AT&T's Title II Tap Dance Fails To Derail FTC Throttling Lawsuit
from the Schrodinger's-carrier dept
Back in 2010, AT&T eliminated the company's unlimited data plans and began offering users only plans with usage caps and overage fees. While AT&T did "grandfather" existing unlimited wireless users at the time, it has been waging a not-so-subtle war on those users ever since in the attempt to get them to switch to more expensive plans. That has included at one point blocking video services from working unless users switched to metered plans (one of several examples worth remembering the next time someone tells you net neutrality is a "solution in search of a problem").AT&T also switched some unlimited users to its metered plans without user consent, something the carrier received a whopping $700,000 FCC fine for in 2012. But the telco's primary weapon against these users has been to throttle these users to speeds of 128 to 528 kilobits per second should they use more than a few gigabytes of data in the hopes they'd switch to metered but unthrottled plans. AT&T was sued for the practice by the FTC in October of last year, the agency claiming AT&T violated the FTC Act by changing the terms of customers’ unlimited data plans while those customers were still under contract, and by "failing to adequately disclose the nature of the throttling program to consumers who renewed their unlimited data plans."

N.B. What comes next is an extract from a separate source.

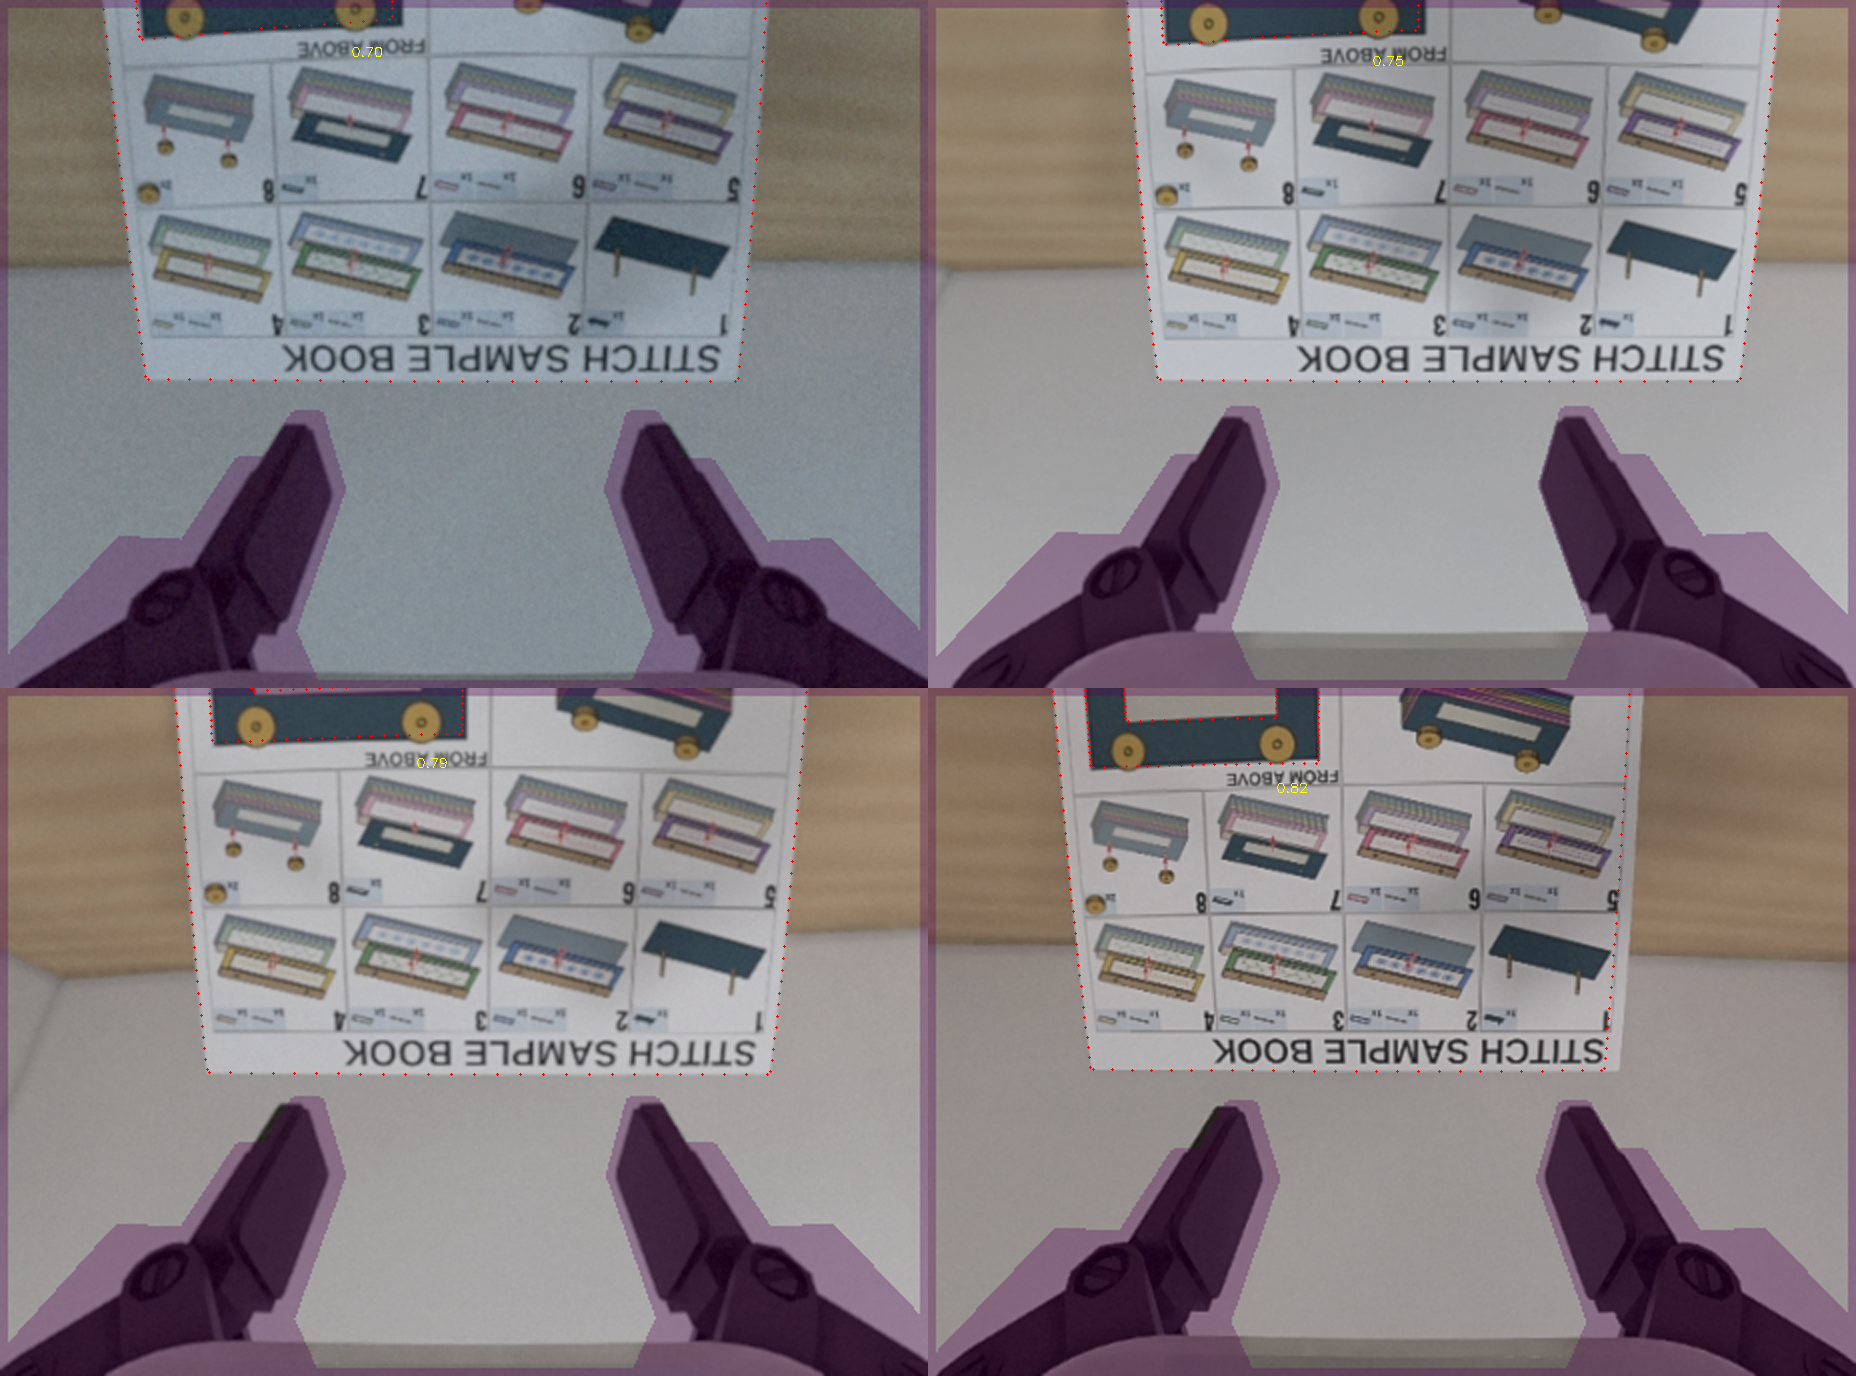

As we noted previously, AT&T tried a rather amusing defense to try and tap dance away from the lawsuit. It claimed that because the FCC was now classifying ISPs as common carriers under Title II, the FTC no longer had the authority to police AT&T actions under the FTC Act. In other words, AT&T hates Title II -- except when it allows them to skirt lawsuits for bad behavior. In a twenty-three page ruling (pdf), Judge Edward Chen says the law is "unambiguously clear" that only AT&T wireless voice, not wireless data, was classified as common carrier when the lawsuit was filed last fall:
"Contrary to what AT&T argues, the common carrier exception applies only where the entity has the status of common carrier and is actually engaging in common carrier activity."In other words, no, AT&T can't have its cake (claim to loathe Title II with every shred of its being) and eat it too (run to Title II and common carrier protections when it suits it).